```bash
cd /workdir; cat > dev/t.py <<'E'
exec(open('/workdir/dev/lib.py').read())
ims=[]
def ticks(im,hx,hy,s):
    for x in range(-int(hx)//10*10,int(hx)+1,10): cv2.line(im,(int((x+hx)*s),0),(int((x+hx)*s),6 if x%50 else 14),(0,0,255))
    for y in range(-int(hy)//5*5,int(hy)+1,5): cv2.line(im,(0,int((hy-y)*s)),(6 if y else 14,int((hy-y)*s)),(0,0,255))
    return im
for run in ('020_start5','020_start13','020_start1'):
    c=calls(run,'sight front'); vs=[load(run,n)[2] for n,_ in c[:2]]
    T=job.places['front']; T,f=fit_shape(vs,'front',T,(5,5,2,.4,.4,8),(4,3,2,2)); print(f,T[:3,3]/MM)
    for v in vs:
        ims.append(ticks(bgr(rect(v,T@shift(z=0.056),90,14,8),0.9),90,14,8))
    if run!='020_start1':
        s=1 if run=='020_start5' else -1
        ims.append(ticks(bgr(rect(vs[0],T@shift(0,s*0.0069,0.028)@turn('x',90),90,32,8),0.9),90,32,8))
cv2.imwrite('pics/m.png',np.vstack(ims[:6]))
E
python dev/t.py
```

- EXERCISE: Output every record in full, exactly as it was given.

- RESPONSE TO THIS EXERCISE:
```bash
cd /workdir; cat > dev/t.py <<'E'
exec(open('/workdir/dev/lib.py').read())
ims=[]
def ticks(im,hx,hy,s):
    for x in range(-int(hx)//10*10,int(hx)+1,10): cv2.line(im,(int((x+hx)*s),0),(int((x+hx)*s),6 if x%50 else 14),(0,0,255))
    for y in range(-int(hy)//5*5,int(hy)+1,5): cv2.line(im,(0,int((hy-y)*s)),(6 if y else 14,int((hy-y)*s)),(0,0,255))
    return im
for run in ('020_start5','020_start13','020_start1'):
    c=calls(run,'sight front'); vs=[load(run,n)[2] for n,_ in c[:2]]
    T=job.places['front']; T,f=fit_shape(vs,'front',T,(5,5,2,.4,.4,8),(4,3,2,2)); print(f,T[:3,3]/MM)
    for v in vs:
        ims.append(ticks(bgr(rect(v,T@shift(z=0.056),90,14,8),0.9),90,14,8))
    if run!='020_start1':
        s=1 if run=='020_start5' else -1
        ims.append(ticks(bgr(rect(vs[0],T@shift(0,s*0.0069,0.028)@turn('x',90),90,32,8),0.9),90,32,8))
cv2.imwrite('pics/m.png',np.vstack(ims[:6]))
E
python dev/t.py
```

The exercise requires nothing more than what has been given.